Deloitte showcases new technology at Innovation Demo Day event

Deloitte showed off some of its latest technologies for audit, tax, analytics and consulting at its New York offices Thursday.

Among the technologies on display at the Deloitte Innovation Demo Day in the firm’s 30 Rockefeller Plaza offices were ICount, a mobile app for doing inventory counts using a bar code reader that employs the camera on an iPhone or Android phone. The app works with Tableau's data visualization software to plot the information on charts. Approximately 200 of Deloitte’s engagement teams are now using the technology, which is in its second year.

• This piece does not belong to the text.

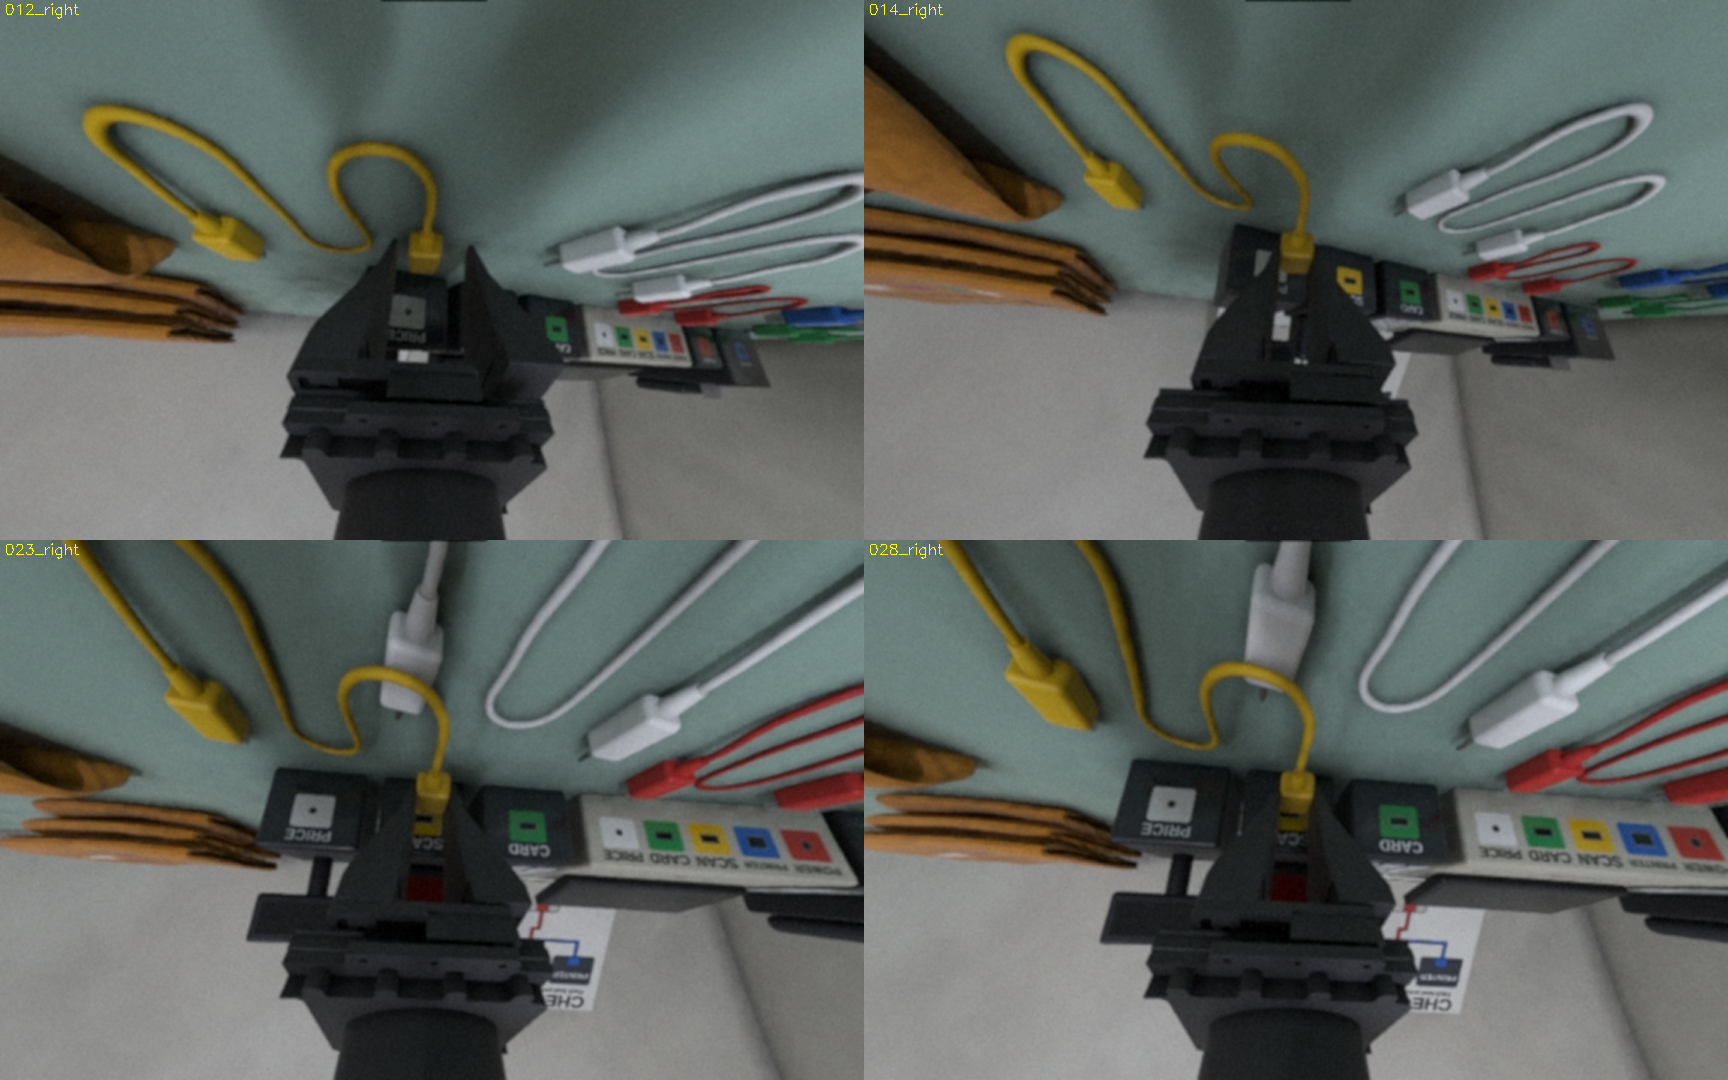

“That’s the beauty of why the technology is so important,” said Deloitte & Touche chief innovation officer Jon Raphael. “Now we’re spending almost no time on data capture, binding, reconciling and creating work papers. All the time is spent interacting with people, touching the inventory and moving things around.”

Another technology for auditors is in the area of disclosure analytics, letting them rapidly search through millions of disclosures and accounting policies among companies. Users can target their searches to look for topics such as cyber disclosures. A blue indicator shows if there was any comment letter from the Securities and Exchange Commission, for example, on the use of non-GAAP metrics. The application employs XBRL (Extensible Business Reporting Language) technology to find patterns. A predictive algorithm gauges levels of accounting risk, business risk and fraud risk for auditors.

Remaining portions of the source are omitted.